Anyone want to poke some holes in what I wrote?
Does anyone have a better way to come up with a Cal value for a fluke 10 volt reference without sending it out for calibration?
Where could send it to get a better calibration and what would it cost?
On Thu, Mar 26, 2015 at 8:03 PM, J. L. Trantham <jltran at att.net> wrote:
> A couple of years ago, I sat my 735C, a (at that time) recently
> Agilent calibrated 3458A, and two 731B's on a bench and have left the
> references on, with battery back-up for any power failure. I have
> turned the 3458A off and on a number of times in the interim.
> When I set all this up, I adjusted the 735C to 10.000000 VDC as best I
> could using the then recently calibrated 3458A and adjusted the 731B's
> to match the 735C using the 3458A as a 'null' meter.
> Tonight, after the 3458A had been on for several weeks, I did the
> 'AutoCal All' on the 3458A and read each of the references.
> The 735C measures about 10.000016 VDC, and the 731B's measure about
> 10.000005 VDC each, within about 2 uV of each other.
> In the next couple of months, I plan to send the 3458A back to
> Agilent/Keysight for recalibration and see what the meter measures 'as
> received' and 'as left'.
> We'll see how close it is to being 'in tolerance' 'as received'.
> Hope this helps.
> -----Original Message-----
> From: volt-nuts [mailto:volt-nuts-bounces at febo.com] On Behalf Of Orin
> Sent: Monday, March 23, 2015 12:36 AM
> To: Discussion of precise voltage measurement
> Cc: richiem5683 at gmail.com
> Subject: Re: [volt-nuts] Fluke 731B
> Some really good information has already been posted. Here is what I
> have found.
> I posted a comparison of the 731B against the Geller Labs SVR-T here:
> There were within 1ppm of each other over 48 hours and 3.8 deg K.
> I'm currently running a comparison against the reference from an HP
> 3458A, using an Agilent 34461A in _ratio_ mode. A screen capture
> follows if the list lets it through. There is only 5 hours here as I
> just updated the 34461A firmware (it adds another digit to the scaling
> limits on the trend chart and is definitely worthwhile).
> One thing about the 731B is that it if the NiCd pack is dead or fully
> charged(!), there will be much more noise on the output. I designed a
> 'high-side' switch to switch between AC and battery power and it
> improves noise when the NiCd is fully charged. (The original design
> is a diode switch and if you have a NiCd pack which has a high voltage
> when fully charged, the half-wave rectified AC that is used to charge
> the NiCd pack leaks through to the voltage reference power supply.)

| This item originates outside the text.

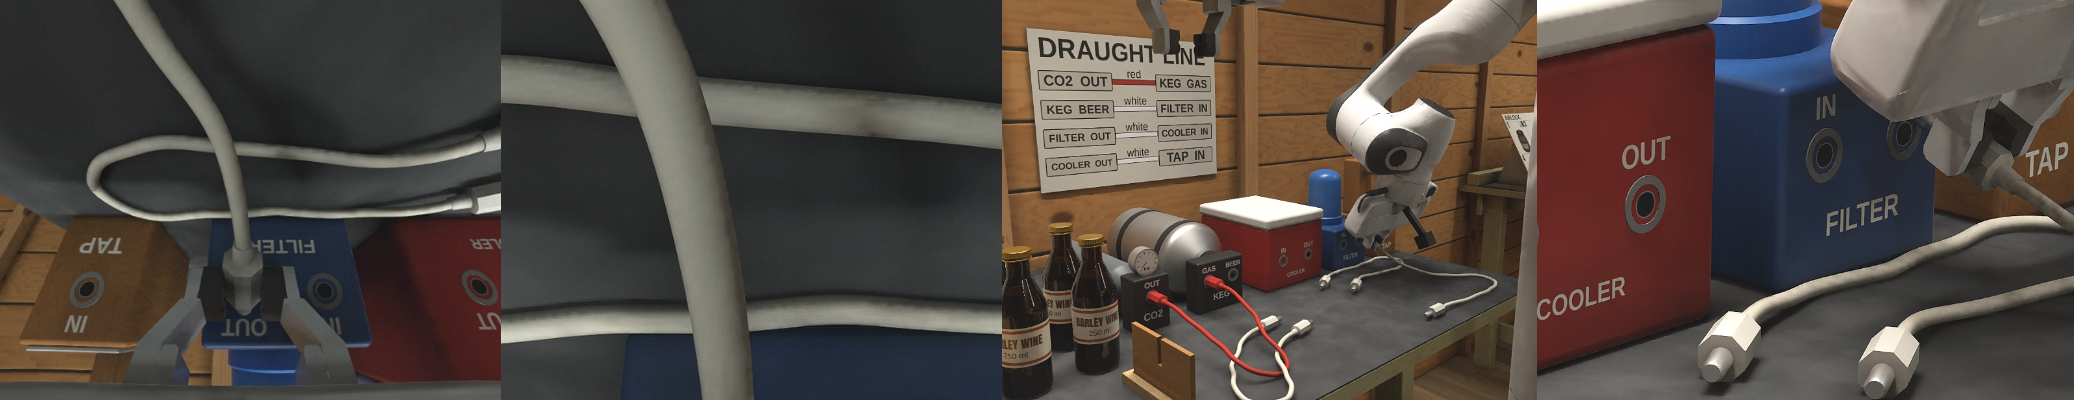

> A big WARNING. If a 731B still has its NiCd pack installed, replace it.
> I had Batteries Plus make me a replacement pack. About $30 as I recall.
> If the NiCd pack isn't installed, you need to remove the diode that
> goes from the battery pack to the voltage reference supply, or you'll
> get unfiltered half-wave rectified AC on your voltage reference power
> supply and it does get into the output!
> My 731B seems to be doing quite well IMO, being within 1ppm of the new
> at the time Geller SVR-T. It has also been reading 9.99996 to 9.99997
> on the 34461A for the last year (as long as I don't turn on the 8568A
> that is next to the 34461A... the 8568A blows warm air into the 34461A
> and then all bets are off).
> [image: Inline image 1]
> On Sat, Mar 21, 2015 at 1:02 PM, Richard Moore <richiem5683 at gmail.com>
> > Hi all — realisitcally, what sort of stability can be expected from
> > a fully functional 731B regarding variation in ambient temp a few
> > degrees C around 23, and for long-term drift?
> > Fluke’s specs are very conservative, and I think the 731 is far
> > better than the specs would lead you to believe, but I have no
> > practical experience with these units.